Comment 1: The imbalance in brain metastases (higher in TTF-1 positive patients) may influence survival outcomes which could further impaired by the relatively small size(25.5%) of TTF-1 negative subgroup as a whole, this could affect the power of some analyses. Consider adjusting or stratifying for this in additional multivariate analyses or including a note on its potential impact in the discussion

Reply 1: We thank the reviewer for this thoughtful observation. Indeed, brain metastases were more frequent among TTF-1 positive patients in our cohort (24.2% vs 9.8%), which is seemingly counterintuitive given their overall more favorable outcomes. We have now added a comment in the Discussion highlighting this finding as potentially reflective of distinct metastatic patterns, in contrast with clinical experience suggesting that brain lesions are frequently TTF-1 negative when tested. As per the clinical practice suggestion, while we agree with the sensation that brain metastases can often result as TTF-1 negative even with TTF-1 positive primaries, there is no confirmation in literature of such intuition to best of our knowledge, while it could be surely room for further research.

Comment 2: A brief sensitivity analysis or stratified comment in the discussion regarding variability in TTF1 positivity definitions (>10% nuclear staining vs. any focal) would be helpful to contextualize the robustness of the pooled results and elucidate staining method variability. 

Reply 2: We agree with the reviewer that the definition of TTF-1 positivity varies across studies. While our study adopted a ≥10% nuclear staining threshold, others considered any focal nuclear staining as positive. We have now added a paragraph in the Discussion to acknowledge this heterogeneity and its potential implications for interpretation of the meta-analytic results, while we already addressed this in the limitations paragraph. Unfortunately, we think a sensitivity analysis would be too limited in value, given the lack of reporting for the staining method from several studies, which could impact the results of such analysis.

Comment 3: Heterogeneity across studies in TTF-1 staining thresholds and PD-L1 clones (not reported in a few studies such as Di Federico and Ibusuki-..) could influence pooled results, a sensitivity analyses stratified by staining method or PD-L1 assay type could and should increase transparency.
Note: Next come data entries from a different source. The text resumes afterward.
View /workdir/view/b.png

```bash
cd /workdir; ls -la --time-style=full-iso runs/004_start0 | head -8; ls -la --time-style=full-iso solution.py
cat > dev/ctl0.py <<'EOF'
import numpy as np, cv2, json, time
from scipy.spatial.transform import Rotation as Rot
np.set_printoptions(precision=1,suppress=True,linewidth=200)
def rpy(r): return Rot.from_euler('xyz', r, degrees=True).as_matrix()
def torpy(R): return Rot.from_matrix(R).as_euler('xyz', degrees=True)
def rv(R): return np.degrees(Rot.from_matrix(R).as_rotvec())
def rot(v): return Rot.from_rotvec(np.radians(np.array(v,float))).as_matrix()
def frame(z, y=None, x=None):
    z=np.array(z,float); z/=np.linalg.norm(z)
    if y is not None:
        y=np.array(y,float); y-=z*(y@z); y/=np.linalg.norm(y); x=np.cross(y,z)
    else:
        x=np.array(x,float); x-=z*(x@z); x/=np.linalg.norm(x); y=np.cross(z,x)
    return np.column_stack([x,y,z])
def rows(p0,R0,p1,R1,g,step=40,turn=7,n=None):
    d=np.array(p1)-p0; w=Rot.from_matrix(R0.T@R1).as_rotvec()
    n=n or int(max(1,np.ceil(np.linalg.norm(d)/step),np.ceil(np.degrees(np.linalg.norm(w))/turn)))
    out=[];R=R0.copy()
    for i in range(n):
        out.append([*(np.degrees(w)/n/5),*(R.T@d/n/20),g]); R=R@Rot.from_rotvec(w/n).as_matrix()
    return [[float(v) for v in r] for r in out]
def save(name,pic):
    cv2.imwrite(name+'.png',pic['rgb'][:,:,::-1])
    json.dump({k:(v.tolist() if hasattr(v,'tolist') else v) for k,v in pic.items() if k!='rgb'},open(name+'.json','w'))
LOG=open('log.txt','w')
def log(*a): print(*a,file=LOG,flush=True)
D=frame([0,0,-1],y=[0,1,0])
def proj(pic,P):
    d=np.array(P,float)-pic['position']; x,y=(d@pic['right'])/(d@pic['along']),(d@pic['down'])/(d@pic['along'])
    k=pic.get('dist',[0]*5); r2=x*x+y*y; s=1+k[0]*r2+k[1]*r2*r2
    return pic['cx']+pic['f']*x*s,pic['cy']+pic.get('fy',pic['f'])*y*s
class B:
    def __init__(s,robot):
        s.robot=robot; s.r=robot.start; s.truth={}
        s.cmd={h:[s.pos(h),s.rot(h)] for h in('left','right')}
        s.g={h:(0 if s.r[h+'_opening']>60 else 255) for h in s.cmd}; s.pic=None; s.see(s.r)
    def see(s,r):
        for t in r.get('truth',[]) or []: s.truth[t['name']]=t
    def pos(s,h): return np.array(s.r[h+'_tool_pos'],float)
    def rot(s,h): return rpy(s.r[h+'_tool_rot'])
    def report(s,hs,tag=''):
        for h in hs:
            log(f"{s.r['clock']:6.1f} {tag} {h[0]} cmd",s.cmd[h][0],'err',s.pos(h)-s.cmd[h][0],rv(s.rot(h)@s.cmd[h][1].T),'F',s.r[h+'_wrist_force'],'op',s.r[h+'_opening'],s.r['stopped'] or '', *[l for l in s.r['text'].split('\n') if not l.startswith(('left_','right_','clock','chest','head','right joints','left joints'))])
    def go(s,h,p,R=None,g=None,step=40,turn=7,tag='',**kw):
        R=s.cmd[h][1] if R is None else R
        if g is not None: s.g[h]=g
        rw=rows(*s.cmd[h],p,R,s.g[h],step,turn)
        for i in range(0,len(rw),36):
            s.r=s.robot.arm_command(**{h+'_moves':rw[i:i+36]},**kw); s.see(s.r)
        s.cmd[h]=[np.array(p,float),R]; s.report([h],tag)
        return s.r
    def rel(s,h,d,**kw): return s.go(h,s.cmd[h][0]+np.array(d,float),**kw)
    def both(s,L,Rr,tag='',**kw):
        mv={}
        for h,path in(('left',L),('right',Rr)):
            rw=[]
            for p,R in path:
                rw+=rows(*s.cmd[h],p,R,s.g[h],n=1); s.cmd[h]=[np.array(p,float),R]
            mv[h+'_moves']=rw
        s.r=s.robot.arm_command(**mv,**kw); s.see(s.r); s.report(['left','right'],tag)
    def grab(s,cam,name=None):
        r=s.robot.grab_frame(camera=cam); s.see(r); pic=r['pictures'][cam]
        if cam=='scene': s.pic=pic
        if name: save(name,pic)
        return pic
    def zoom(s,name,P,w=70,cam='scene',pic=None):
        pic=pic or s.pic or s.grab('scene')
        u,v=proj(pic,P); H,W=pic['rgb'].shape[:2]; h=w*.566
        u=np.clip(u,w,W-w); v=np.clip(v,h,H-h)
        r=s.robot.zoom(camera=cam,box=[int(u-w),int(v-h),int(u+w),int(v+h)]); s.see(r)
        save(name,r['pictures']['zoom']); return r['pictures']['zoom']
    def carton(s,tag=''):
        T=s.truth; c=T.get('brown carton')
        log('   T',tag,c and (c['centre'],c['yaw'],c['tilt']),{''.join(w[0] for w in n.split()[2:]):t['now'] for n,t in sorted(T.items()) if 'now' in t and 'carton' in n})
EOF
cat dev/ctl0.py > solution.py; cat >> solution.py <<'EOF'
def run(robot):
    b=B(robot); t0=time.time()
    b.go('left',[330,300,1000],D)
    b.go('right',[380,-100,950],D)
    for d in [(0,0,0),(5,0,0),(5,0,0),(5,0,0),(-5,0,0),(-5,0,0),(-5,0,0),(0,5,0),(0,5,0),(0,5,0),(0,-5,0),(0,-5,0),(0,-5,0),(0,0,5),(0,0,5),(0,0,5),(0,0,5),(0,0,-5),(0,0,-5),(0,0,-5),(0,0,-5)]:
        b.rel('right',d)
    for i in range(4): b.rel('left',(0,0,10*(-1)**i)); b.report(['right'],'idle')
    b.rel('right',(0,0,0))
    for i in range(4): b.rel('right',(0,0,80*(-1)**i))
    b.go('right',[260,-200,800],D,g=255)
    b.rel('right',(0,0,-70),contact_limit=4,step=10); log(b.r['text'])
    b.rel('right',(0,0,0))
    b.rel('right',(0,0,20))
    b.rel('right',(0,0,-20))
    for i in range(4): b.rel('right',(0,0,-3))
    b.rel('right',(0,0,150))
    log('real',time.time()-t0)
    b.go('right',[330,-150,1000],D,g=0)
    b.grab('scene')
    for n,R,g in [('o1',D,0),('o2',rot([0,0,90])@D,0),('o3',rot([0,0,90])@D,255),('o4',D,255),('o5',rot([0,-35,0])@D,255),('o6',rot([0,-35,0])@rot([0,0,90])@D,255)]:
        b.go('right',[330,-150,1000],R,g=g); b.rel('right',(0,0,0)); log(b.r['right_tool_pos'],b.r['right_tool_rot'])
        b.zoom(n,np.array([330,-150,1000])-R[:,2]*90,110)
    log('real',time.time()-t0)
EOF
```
Reply 3: We thank the reviewer for this important point. We have now included a note in the Limitations section stating that a few studies (e.g., Di Federico et al., Ibusuki et al.) did not report the PD-L1 clone used. Although a formal subgroup analysis was not feasible, this heterogeneity may have contributed to residual variability in the pooled results.

Comment 4: The discussion could explore potential biological mechanisms behind TTF-1's effect on immune response more deeply especially elucidating the link between it's expression and mutational burden and cellular grading with could elicit immune evasion pathways.

Reply 4: We appreciate this insightful suggestion. We have now expanded the Discussion to better explore the biological rationale for the poor outcomes observed in TTF-1 negative tumors. In particular, we propose that TTF-1 loss may reflect a dedifferentiated tumor phenotype characterized by reduced lineage identity, higher histological grade, impaired antigen presentation, and immune-cold features. These traits could contribute to diminished immunotherapy efficacy. We have also added literature citations that support these hypotheses.

Comment 5-7: Please add a bit more detail to figure legends, particularly Kaplan–Meier curves, so they can be interpreted standalone (e.g., define IO and IO-CT in the legend itself). Meta-Analysis Limitations: Mention explicitly that some HRs were reconstructed via WebPlotDigitizer, and consider stating which studies lacked multivariable adjustment. Typographical Errors: Minor typos (e.g., “ackowledge” instead of “acknowledge” in the Acknowledgments) should be corrected.

Reply 5-7: figure legends have been updated to include definitions of IO and IO-CT. We now explicitly mention the use of WebPlotDigitizer for HR extraction from Kaplan–Meier curves in the Meta-analysis and Limitations sections. All typographical errors noted by the reviewer have been corrected.